Em Itambé do Mato Dentro a Festa do Divino acontece no final de Agosto, e é abrilhantada também pela guarda dos marujos, com levantamento da bandeira do divino Espírito Santo, cortejo trazendo os festeiros, procissão luminosa com a imagem do Divino Espírito Santo com as Guardas de Marujos e espetáculo pirotécnico.

Cavalhada também é elemento marcante nos festejos da Festa do Divino, mas tem suas representações únicas. As cavalhadas são representações teatrais com base na tradição europeia da Idade Média. Uma antiga celebração que há mais de 300 anos encanta moradores e visitantes em Caeté. Realizada sempre em agosto, ela representa a luta entre cristãos e mouros pelo domínio do continente europeu. A tradição foi trazida de Portugal e é repetida em várias cidades brasileiras, mas a de Caeté, mais especificamente no distrito de Morro Vermelho, é a mais antiga do Brasil e nunca foi interrompida.

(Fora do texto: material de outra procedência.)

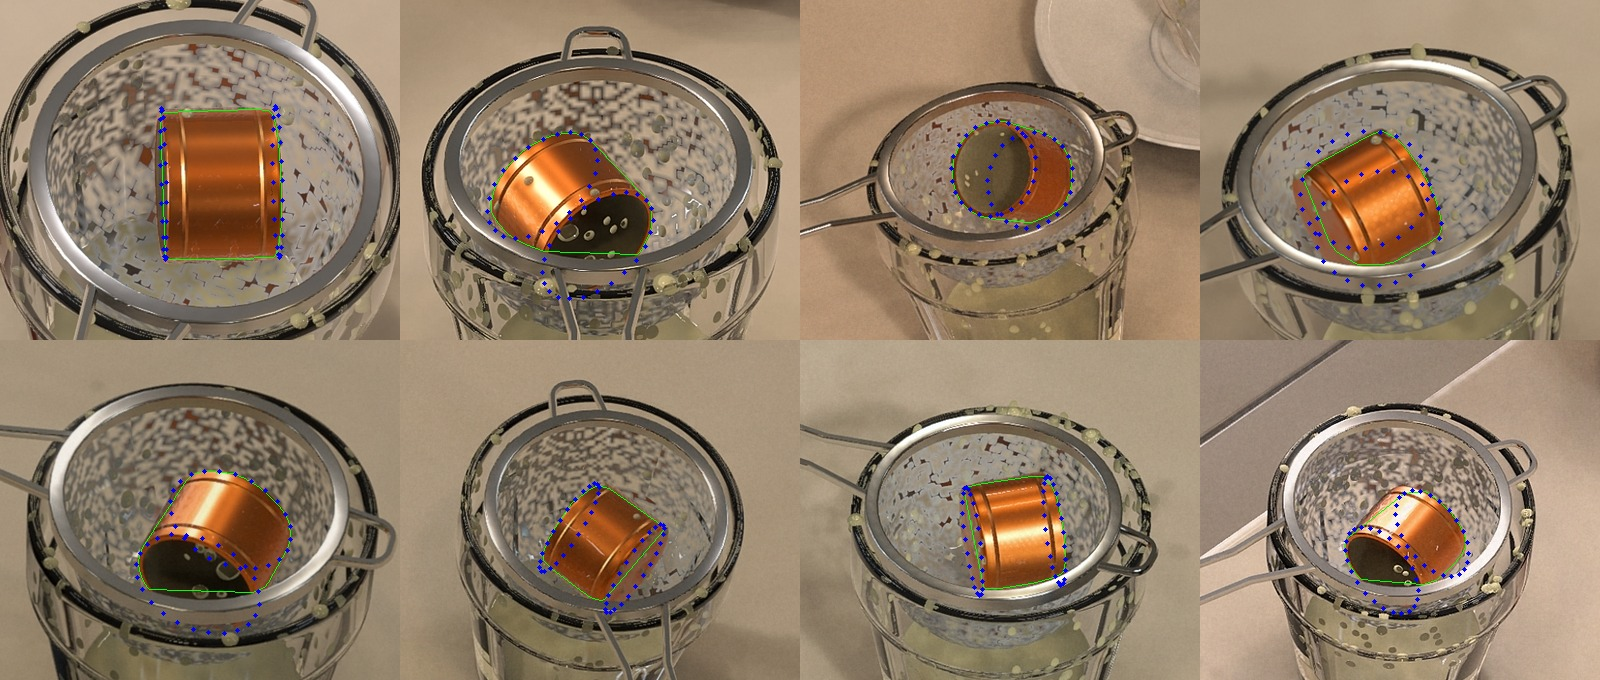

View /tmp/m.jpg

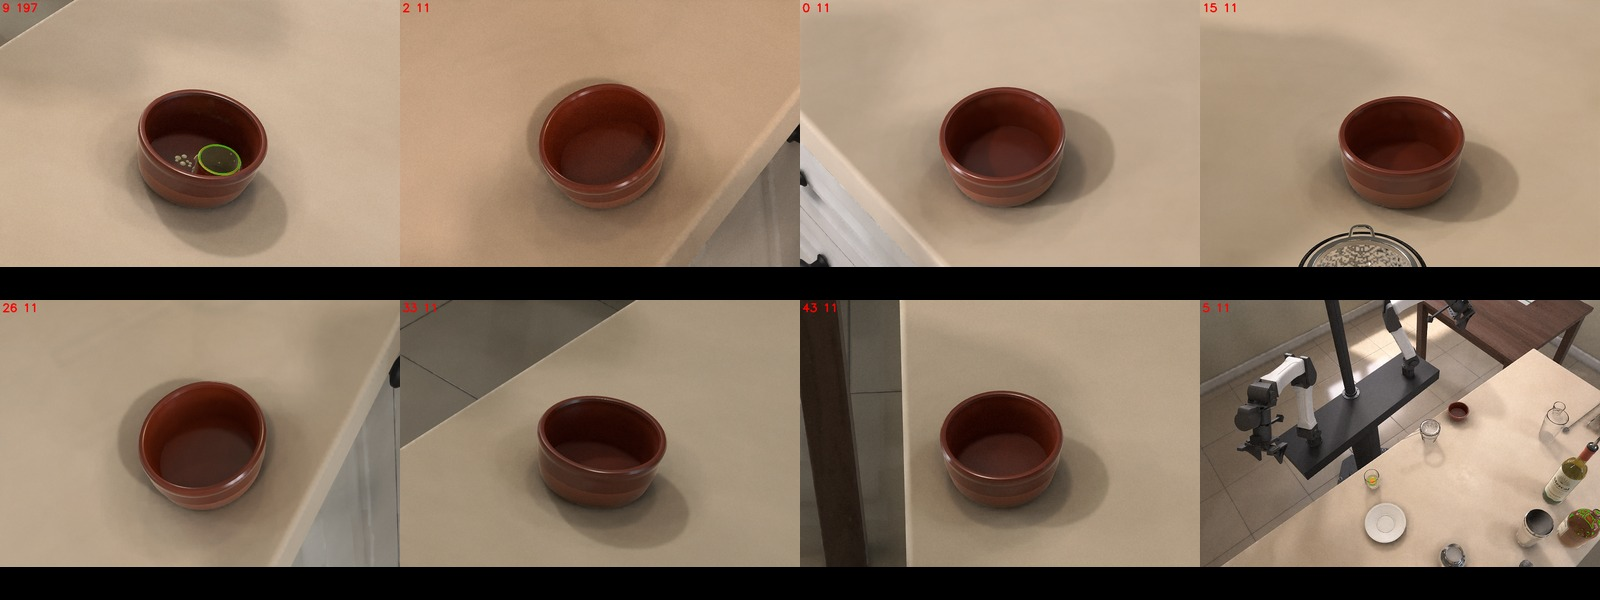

Celebrada em agosto e setembro, a Cavalhada de Nossa Senhora de Nazareth começa com um desfile de mascarados, que percorrem a cidade expulsando os males e pedindo paz para os dias de festejo. O apogeu do evento é a encenação da conversão dos mouros, com atores ricamente fantasiados.

Outras cidades da Estrada Real também festejam o Divino Espirito Santo, porém em datas diferentes. Destaque para Diamantina, onde a festa secular tem forte participação popular, e também é registrada como Patrimônio Imaterial pela prefeitura municipal.

A Festa do Divino Espírito Santo de Diamantina ocorre anualmente no domingo de Pentecostes, cinquenta dias depois da Páscoa.

A cultura é uma das maiores riquezas da Estrada Real. As festas são momentos de reviver, festejar e reverenciar a memória e preservar vivos os patrimônios intangíveis. Estrada Real: Uma estrada, seu destino!


* Esta coluna tem caráter opinativo e não reflete o posicionamento do grupo.